Indipendentemente dallo stato vaccinale
a.1) i pazienti con marcata compromissione della risposta immunitaria dovuta a:
- trapianto di organo solido in terapia immunosoppressiva;
- trapianto di cellule staminali ematopoietiche (entro due anni dal trapianto o in terapia
- immunosoppressiva per malattia del trapianto contro l’ospite cronica);
- attesa di trapianto d’organo;
- terapie a base di cellule T esprimenti un Recettore Chimerico Antigenico (cellule CAR T);
- patologia oncologica o onco-ematologica in trattamento con farmaci immunosoppressivi,
- mielosoppressivi o a meno di sei mesi dalla sospensione delle cure;
- immunodeficienze primitive;
- immunodeficienza comune variabile;
- immunodeficienze secondarie a trattamento farmacologico;
- dialisi e insufficienza renale cronica grave;
- pregressa splenectomia;
- sindrome da immunodeficienza acquisita (AIDS) con conta dei linfociti T CD4+ < 200cellule/µl o sulla base di giudizio clinico.
a.2) pazienti che presentino tre o più delle seguenti condizioni patologiche:
- cardiopatia ischemica;
- fibrillazione atriale;
- scompenso cardiaco;
- ictus;
- diabete mellito;
- bronco-pneumopatia ostruttiva cronica;
- epatite cronica;
- obesità.
b) la contemporanea presenza di esenzione alla vaccinazione per motivi sanitari e almeno una delle seguenti condizioni:
- età > 60 anni;
- condizioni di cui all’Allegato 2 della Circolare della Direzione generale della prevenzione sanitaria del Ministero della Salute n. 45886 dell’8 ottobre 2021.

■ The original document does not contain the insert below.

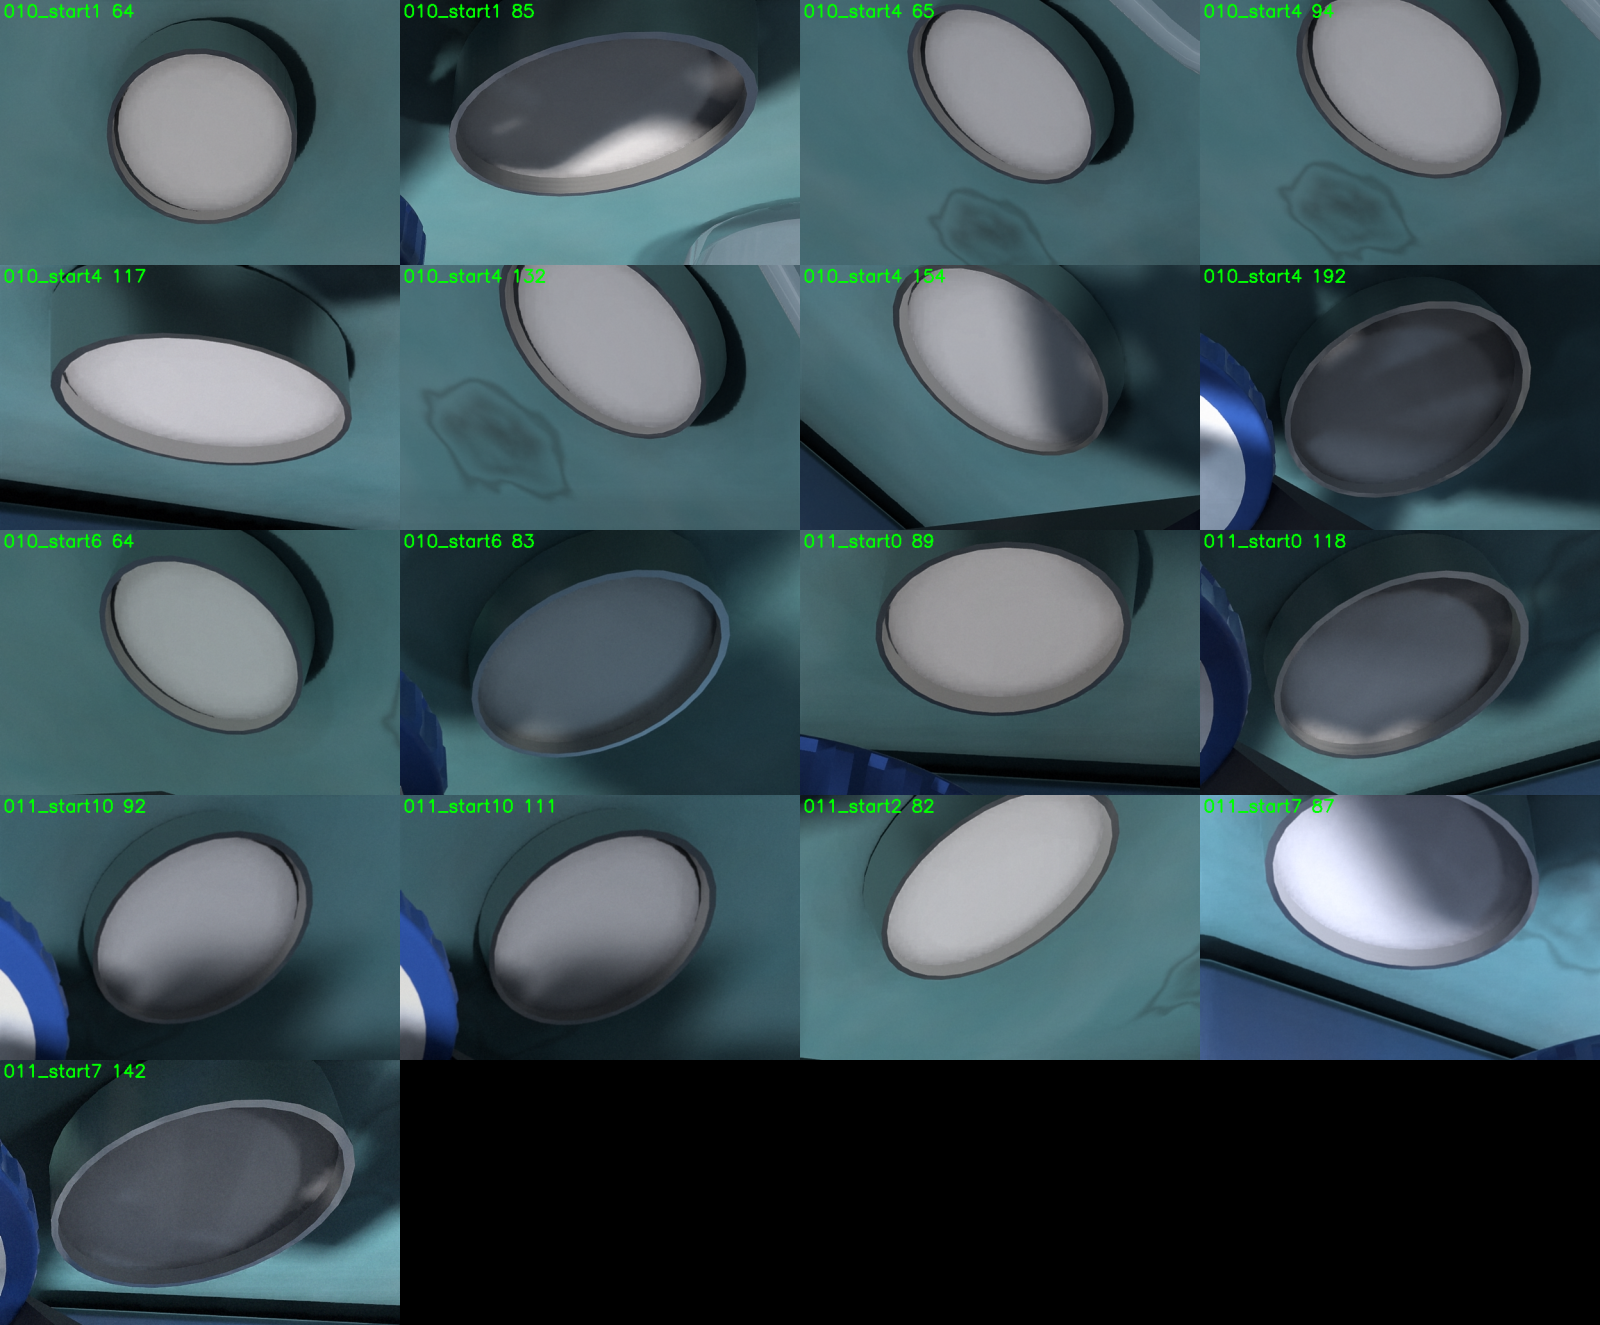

Il decreto è parte di un emendamento ben più ampio, approvato in Senato, secondo il quale i lavoratori fragili potranno proseguire il lavoro in smart working fino al termine dello stato di emergenza per Covid-19, ovvero fino al 31 marzo 2022. La norma rifinanzia, inoltre, il fondo necessario per equiparare al ricovero ospedaliero l’assenza dal lavoro per rischio legato al Covid di quei dipendenti fragili le cui mansioni non possono essere svolte da casa.
Quest’ultima modifica, in particolare, introduce un’importante novità prorogando, con effetto retroattivo dal 1 gennaio e fino al limite del 31 marzo, anche la possibilità per pazienti oncologici, immunodepressi e disabili adibiti a lavori che non possono essere svolti in smart working di avere riconosciuta l’equiparazione dell’assenza dal lavoro al ricovero ospedaliero. Possibilità che era scaduta il 31 dicembre scorso e che ora è stata rifinanziata con 16.4 milioni di euro per coprire, fino a esaurimento, gli oneri a carico dell’INPS.
Invitiamo, dunque, i soggetti interessati a rivolgersi al dirigente scolastico prima e al proprio medico di base poi per regolarizzare la loro posizione al fine di vedersi riconosciuti dei diritti che, purtroppo, non sono benefici, non è far finta di lavorare ma tutelare la propria salute fisica e mentale. La loro incolumità.